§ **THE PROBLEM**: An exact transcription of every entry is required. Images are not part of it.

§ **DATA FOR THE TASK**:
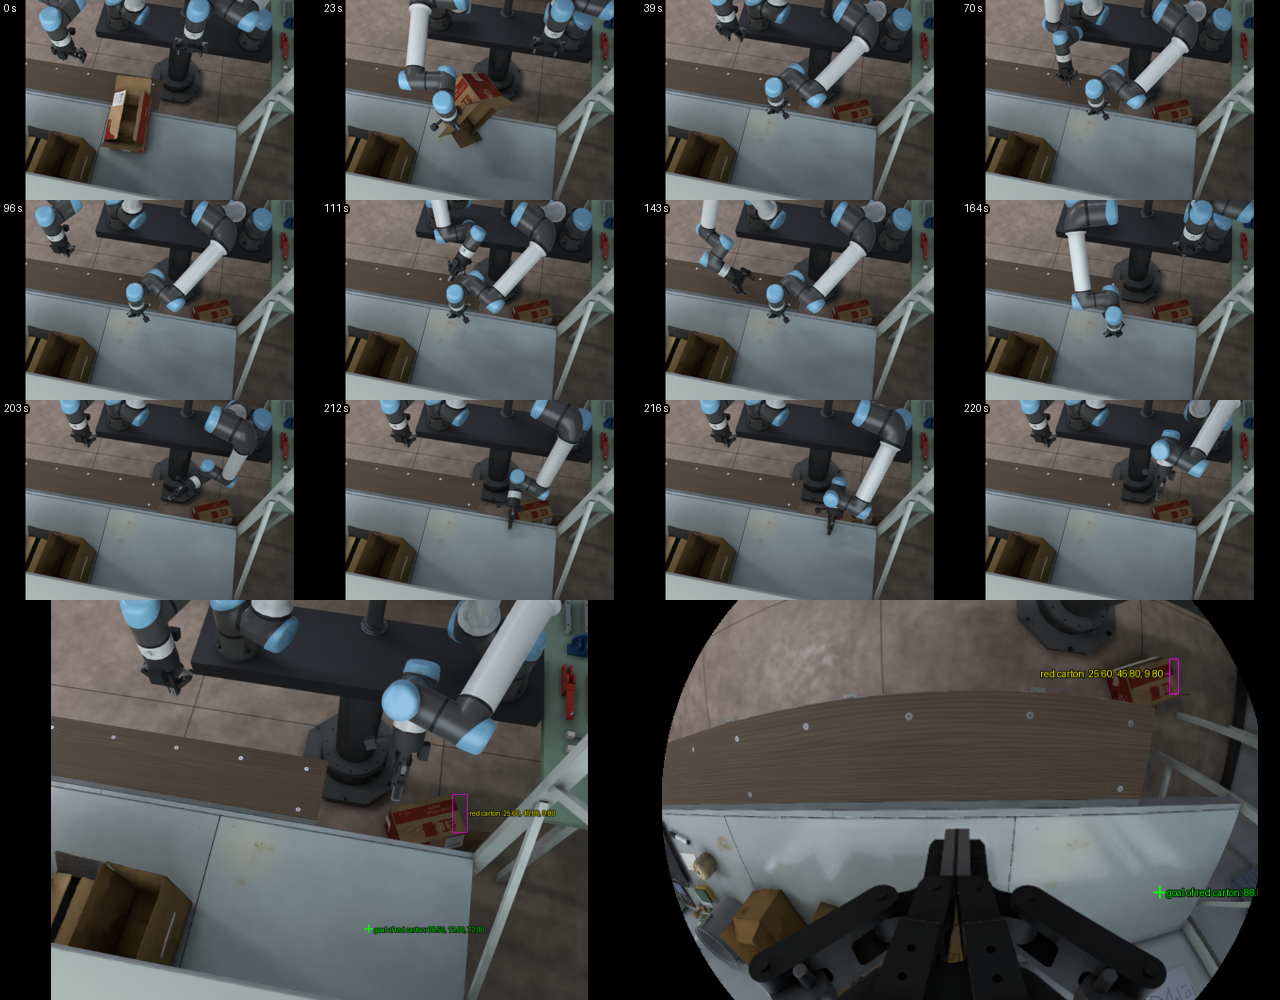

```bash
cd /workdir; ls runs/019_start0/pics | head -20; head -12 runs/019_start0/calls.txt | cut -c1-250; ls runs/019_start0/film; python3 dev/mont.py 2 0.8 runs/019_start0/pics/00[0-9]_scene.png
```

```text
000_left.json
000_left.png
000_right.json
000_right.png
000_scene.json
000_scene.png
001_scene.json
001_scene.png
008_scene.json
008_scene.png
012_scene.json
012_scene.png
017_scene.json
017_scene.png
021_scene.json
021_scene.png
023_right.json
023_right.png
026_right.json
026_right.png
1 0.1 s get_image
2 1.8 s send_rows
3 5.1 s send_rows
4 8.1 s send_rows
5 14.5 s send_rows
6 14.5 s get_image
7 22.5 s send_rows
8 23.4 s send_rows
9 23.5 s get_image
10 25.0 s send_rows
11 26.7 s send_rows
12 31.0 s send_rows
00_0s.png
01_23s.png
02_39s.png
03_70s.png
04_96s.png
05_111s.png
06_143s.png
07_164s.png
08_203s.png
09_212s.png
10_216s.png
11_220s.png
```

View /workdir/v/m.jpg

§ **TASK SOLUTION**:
```bash
cd /workdir; ls runs/019_start0/pics | head -20; head -12 runs/019_start0/calls.txt | cut -c1-250; ls runs/019_start0/film; python3 dev/mont.py 2 0.8 runs/019_start0/pics/00[0-9]_scene.png
```

```text
000_left.json
000_left.png
000_right.json
000_right.png
000_scene.json
000_scene.png
001_scene.json
001_scene.png
008_scene.json
008_scene.png
012_scene.json
012_scene.png
017_scene.json
017_scene.png
021_scene.json
021_scene.png
023_right.json
023_right.png
026_right.json
026_right.png
1 0.1 s get_image
2 1.8 s send_rows
3 5.1 s send_rows
4 8.1 s send_rows
5 14.5 s send_rows
6 14.5 s get_image
7 22.5 s send_rows
8 23.4 s send_rows
9 23.5 s get_image
10 25.0 s send_rows
11 26.7 s send_rows
12 31.0 s send_rows
00_0s.png
01_23s.png
02_39s.png
03_70s.png
04_96s.png
05_111s.png
06_143s.png
07_164s.png
08_203s.png
09_212s.png
10_216s.png
11_220s.png
```

View /workdir/v/m.jpg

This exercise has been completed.